Question

An object of 7kg is lit and it becomes suspended at rest from the ceiling. It then explodes into 3 parts. Part 1 has a mass of 2.7kg and is traveling 3.1m/s at 22 degrees above x-axis. Part 2 has a mass of 1.75kg and moves 4.4 m/s at 53 degrees above x-axis. Determine the mass, velocity, and direction of the 3rd piece using momentum. Thank you.

Answer 1

Mass of first part, m1 = 2.7 kg

Mass of second part, m2 = 1.75 kg

So, mass of the third part, m3 = 7 kg - (2.7 kg + 1.75 kg)

= 2.55 kg (Answer)

Write the component of velocity in unit vector notations.

Velocity of first part, v1 = [(3.1*cos22)i + (3.1*sin22)j] m/s

= [2.87i + 1.16j] m/s

Velocity of second part, v2 = [(4.4*cos53)i + (4.4*sin53)j] m/s

= [2.65i + 3.51j] m/s

Suppose the velocity of the third part is v3.

Now, initial momentum of the combined object, Pi = 0

Final momentum of the three parts -

Pf = m1*v1 + m2*v2 + m3*v3

= 2.7 kg*[2.87i + 1.16j] m/s + 1.75 kg*[2.65i + 3.51j] m/s + 2.55 kg *v3

According to conservation of momentum -

Pi = Pf

=> 0 = 2.7 kg*[2.87i + 1.16j] m/s + 1.75 kg*[2.65i + 3.51j] m/s + 2.55 kg *v3

=> 0 = (12.39 kg*m/s)i + (9.27 kg*m/s)j + 2.55 kg *v3

=> 2.55 kg *v3 = -[(12.39 kg*m/s)i + (9.27 kg*m/s)j]
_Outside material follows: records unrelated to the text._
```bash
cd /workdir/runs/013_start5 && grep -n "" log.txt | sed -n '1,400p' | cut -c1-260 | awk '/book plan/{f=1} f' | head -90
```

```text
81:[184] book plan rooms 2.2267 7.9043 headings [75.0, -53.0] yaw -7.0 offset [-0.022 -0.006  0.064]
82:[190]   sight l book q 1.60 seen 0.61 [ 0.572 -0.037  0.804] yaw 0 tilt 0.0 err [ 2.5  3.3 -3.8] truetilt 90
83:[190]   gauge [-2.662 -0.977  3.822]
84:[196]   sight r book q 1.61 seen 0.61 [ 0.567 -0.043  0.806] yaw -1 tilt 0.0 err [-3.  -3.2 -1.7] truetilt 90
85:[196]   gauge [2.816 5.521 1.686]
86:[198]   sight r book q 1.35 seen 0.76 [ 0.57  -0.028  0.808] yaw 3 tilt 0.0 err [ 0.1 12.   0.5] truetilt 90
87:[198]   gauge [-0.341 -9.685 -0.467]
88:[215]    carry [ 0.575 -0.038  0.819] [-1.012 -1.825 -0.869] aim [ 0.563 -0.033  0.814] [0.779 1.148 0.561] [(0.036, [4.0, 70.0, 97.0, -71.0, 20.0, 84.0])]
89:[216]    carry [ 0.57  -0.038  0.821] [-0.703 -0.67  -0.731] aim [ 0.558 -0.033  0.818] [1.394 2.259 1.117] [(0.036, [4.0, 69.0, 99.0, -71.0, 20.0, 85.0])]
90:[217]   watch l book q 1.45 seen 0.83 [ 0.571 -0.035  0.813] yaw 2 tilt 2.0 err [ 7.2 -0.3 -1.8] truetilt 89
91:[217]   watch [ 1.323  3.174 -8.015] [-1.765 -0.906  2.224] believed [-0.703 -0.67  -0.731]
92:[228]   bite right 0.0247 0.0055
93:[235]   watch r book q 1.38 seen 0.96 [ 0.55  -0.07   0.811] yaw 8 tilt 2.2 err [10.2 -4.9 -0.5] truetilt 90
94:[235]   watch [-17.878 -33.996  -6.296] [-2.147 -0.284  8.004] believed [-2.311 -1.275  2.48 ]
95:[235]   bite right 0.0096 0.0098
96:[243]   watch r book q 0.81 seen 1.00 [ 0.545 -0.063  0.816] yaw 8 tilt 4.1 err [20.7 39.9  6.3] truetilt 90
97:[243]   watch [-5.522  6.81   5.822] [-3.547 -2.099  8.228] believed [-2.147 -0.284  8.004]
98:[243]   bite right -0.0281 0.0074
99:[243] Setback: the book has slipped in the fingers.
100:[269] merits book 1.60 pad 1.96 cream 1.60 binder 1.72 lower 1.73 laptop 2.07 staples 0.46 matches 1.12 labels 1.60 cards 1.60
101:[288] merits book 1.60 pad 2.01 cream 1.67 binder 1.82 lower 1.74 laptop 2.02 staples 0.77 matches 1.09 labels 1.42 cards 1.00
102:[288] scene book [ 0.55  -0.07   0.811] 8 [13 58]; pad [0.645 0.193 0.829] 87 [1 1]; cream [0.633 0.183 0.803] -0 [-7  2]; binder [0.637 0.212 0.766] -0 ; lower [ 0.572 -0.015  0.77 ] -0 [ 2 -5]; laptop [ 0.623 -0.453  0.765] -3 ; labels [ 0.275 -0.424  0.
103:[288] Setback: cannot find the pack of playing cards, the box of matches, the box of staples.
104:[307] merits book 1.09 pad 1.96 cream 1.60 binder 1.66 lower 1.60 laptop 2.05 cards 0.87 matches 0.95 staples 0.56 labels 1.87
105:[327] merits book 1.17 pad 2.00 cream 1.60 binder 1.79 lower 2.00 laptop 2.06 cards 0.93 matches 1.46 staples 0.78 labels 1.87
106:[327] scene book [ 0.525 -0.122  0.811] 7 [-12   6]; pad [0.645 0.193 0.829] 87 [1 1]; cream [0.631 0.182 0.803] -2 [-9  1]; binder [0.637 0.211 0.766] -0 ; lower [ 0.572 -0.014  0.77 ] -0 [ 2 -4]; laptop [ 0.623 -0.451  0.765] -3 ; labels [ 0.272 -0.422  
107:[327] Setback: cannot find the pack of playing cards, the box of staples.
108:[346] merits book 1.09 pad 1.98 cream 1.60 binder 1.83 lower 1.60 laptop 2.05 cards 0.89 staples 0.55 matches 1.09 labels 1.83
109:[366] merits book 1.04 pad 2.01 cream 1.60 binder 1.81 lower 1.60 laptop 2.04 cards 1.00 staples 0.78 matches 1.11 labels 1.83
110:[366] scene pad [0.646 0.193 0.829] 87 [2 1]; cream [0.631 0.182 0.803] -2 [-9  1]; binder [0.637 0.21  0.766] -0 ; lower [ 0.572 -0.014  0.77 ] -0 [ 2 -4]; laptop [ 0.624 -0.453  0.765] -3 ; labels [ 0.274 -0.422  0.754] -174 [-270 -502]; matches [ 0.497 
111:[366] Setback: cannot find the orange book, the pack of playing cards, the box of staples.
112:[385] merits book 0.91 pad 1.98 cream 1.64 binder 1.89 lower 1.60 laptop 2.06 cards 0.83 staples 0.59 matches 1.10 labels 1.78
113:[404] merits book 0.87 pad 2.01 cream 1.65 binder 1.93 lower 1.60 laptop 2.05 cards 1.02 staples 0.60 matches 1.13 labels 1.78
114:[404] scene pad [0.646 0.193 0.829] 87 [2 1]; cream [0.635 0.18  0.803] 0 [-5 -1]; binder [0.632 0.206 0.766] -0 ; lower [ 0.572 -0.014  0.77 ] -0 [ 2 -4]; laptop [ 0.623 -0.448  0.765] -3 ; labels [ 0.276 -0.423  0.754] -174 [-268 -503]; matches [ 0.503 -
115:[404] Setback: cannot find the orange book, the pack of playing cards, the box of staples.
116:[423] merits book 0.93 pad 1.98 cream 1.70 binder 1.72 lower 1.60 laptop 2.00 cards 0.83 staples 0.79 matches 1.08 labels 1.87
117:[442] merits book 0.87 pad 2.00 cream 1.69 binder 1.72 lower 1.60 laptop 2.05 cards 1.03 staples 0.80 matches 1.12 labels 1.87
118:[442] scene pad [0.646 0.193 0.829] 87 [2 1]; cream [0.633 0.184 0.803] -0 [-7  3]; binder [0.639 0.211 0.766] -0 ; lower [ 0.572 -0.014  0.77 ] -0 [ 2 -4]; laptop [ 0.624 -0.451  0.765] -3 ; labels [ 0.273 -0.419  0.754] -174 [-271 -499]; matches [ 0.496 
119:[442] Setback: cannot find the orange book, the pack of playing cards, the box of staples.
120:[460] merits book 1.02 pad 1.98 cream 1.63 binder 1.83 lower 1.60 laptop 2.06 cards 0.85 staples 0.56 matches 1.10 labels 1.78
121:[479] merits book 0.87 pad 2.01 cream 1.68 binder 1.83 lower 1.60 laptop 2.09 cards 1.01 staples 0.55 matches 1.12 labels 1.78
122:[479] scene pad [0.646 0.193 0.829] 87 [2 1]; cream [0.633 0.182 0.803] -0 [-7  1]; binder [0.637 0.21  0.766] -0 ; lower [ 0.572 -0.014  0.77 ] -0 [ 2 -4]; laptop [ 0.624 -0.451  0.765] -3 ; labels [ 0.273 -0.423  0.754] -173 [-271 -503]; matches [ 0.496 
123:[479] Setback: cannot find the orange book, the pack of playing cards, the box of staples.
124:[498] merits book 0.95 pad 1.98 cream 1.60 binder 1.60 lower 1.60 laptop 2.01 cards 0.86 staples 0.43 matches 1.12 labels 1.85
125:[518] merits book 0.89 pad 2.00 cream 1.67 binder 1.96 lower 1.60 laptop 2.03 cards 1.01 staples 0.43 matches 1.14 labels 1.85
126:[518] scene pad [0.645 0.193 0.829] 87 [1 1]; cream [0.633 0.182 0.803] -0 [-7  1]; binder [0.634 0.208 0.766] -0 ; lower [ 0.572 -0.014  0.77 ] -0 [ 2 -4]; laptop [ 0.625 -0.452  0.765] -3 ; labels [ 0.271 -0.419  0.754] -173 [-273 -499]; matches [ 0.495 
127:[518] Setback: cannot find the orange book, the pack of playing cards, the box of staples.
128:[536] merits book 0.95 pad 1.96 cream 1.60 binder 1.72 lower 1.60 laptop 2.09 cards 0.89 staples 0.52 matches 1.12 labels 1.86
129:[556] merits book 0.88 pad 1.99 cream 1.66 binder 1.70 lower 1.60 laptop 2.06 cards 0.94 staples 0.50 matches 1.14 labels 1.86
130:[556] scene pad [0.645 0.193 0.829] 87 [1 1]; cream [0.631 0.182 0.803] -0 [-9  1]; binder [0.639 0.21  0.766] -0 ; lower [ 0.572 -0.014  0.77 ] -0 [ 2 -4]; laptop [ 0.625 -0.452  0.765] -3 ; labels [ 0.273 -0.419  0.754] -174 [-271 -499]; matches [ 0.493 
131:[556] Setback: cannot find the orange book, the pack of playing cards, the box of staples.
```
=> v3 = -[4.86i + 3.64j] m/s

Therefore, magnitude of the third velocity -

|v3| = sqrt[(4.86)^2 + (3.64)^2] = 6.07 m/s (Answer)

Direction of the velocity, = 180 + tan^-1(3.64/4.86)

= 180 + 36.8 = 216.8 deg from the positive direction of x-axis.